Some investigators believe that inhibition is a dedicated function of the prefrontal cortex, particularly the lower part. In the Stroop task, according to this model, the prefrontal cortex directly suppresses our tendency to read the word. However, another possibility—closer to that afforded by our “train track” analogy—is that the prefrontal cortex does not actually suppress word reading; rather, it gives extra “juice” to the effort to name the color. Since you cannot say “red” and “green” at the same time, these two responses are in competition. Without the assistance of the prefrontal cortex, the habitual word-reading response would win out (that is, saying “green”). However, with the assistance of the prefrontal cortex (switching the tracks so that color naming has the advantage), the color-naming response gets the edge and wins the competition. From this perspective, inhibition is a more distributed function, occurring at a more local level—that is, between the two verbal responses—and the role of the prefrontal cortex is simply to help favor the weaker one when that is needed.

The Influential Referee

We’ve described the prefrontal cortex as the managerial CEO and as the alert accidentpreventing railroad switch operator. But this remarkable brain system is even more versatile; it is also a subtle influencer.
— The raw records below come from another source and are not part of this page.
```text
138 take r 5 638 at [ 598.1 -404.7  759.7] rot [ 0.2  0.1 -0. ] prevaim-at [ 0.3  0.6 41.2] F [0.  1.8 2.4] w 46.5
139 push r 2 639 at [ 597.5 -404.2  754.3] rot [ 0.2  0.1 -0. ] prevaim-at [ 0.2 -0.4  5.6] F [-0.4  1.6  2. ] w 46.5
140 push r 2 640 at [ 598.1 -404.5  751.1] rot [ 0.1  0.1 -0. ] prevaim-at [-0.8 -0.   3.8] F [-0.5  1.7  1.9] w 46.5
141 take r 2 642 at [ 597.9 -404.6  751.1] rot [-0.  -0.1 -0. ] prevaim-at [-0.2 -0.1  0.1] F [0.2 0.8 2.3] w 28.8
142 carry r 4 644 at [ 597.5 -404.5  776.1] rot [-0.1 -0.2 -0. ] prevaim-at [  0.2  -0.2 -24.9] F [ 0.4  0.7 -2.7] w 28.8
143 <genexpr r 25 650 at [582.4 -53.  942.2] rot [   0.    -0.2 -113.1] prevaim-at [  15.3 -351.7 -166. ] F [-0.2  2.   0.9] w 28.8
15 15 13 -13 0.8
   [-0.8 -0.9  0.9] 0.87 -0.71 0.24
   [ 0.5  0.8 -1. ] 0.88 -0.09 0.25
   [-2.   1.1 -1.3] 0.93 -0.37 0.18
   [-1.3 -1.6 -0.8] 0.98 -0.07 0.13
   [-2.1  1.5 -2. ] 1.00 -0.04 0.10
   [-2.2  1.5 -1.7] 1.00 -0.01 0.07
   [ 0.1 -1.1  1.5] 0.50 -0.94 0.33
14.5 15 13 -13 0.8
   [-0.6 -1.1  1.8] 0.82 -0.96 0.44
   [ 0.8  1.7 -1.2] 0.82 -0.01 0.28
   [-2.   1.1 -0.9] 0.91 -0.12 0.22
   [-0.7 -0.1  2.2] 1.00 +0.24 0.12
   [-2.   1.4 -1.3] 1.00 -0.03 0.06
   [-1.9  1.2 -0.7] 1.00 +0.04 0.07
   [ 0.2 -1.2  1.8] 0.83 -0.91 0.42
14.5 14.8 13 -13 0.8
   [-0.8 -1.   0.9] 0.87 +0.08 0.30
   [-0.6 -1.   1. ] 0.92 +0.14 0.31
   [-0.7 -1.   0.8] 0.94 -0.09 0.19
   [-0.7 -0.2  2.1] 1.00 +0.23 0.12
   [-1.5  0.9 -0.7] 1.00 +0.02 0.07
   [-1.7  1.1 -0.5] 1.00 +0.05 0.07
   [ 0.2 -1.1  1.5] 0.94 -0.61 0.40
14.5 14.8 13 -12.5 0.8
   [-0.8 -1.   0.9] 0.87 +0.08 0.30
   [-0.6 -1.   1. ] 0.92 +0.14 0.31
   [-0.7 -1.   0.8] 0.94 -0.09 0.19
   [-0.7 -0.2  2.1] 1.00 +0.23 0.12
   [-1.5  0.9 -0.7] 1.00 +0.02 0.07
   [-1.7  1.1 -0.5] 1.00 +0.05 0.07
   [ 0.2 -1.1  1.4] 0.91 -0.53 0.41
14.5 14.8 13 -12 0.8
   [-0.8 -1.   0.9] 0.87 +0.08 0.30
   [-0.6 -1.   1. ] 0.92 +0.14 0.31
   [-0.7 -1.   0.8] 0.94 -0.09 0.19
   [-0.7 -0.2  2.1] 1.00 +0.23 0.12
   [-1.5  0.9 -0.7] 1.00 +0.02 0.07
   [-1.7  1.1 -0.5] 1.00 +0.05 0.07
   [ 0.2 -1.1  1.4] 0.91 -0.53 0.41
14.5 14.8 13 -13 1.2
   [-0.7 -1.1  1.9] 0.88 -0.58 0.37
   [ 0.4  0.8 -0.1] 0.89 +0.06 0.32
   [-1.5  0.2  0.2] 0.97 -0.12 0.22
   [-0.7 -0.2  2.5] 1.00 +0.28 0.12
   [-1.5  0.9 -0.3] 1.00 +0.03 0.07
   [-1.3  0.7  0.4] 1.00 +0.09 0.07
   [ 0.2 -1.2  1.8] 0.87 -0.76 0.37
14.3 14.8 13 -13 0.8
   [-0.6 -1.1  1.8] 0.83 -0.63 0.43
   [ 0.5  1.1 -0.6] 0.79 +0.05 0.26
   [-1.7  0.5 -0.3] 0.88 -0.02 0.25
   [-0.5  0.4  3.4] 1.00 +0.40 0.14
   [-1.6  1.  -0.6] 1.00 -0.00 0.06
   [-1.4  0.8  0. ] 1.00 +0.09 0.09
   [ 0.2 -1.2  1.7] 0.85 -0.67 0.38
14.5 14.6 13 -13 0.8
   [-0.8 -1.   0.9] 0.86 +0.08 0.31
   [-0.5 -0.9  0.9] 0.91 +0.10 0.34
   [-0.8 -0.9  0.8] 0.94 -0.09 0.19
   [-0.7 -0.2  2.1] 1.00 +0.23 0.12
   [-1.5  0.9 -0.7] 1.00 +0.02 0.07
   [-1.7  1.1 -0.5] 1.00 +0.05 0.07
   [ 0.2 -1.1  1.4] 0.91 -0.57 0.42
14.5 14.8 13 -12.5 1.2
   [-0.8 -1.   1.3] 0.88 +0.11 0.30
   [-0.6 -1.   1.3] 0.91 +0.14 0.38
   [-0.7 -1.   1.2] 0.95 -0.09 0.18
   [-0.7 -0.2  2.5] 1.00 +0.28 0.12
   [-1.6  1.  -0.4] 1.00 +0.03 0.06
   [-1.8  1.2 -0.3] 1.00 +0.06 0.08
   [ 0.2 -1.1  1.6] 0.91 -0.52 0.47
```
To offer one final analogy, consider the two brain responses as if they were two boxers, and the prefrontal cortex as a referee who hopes to influence the fight. The view that the prefrontal cortex plays a central role in inhibition suggests that the referee tips the fight by slugging one of the boxers himself. Or, alternatively, the referee gives a bit of extra latitude to one of the boxers, who exploits this advantage to knock out the other. As yet, we do not know for sure which image is a better metaphor for how inhibition is really carried out in the brain. However, this example shows how a function such as inhibition, which on the surface may appear centralized, could in fact be carried out in a more distributed way, involving close coordination between the prefrontal cortex and other areas of the brain engaged in performing a particular task. While we have begun to gain insights into the brain mechanisms underlying inhibition and control, and how they can go awry because of injury or disease, we are not yet at a point where we can have a meaningful impact on these functions—either to enhance normal function or to repair damage. With deeper understanding however, and with the remarkable pace at which relevant technologies are developing, there is no question that we are moving toward this goal.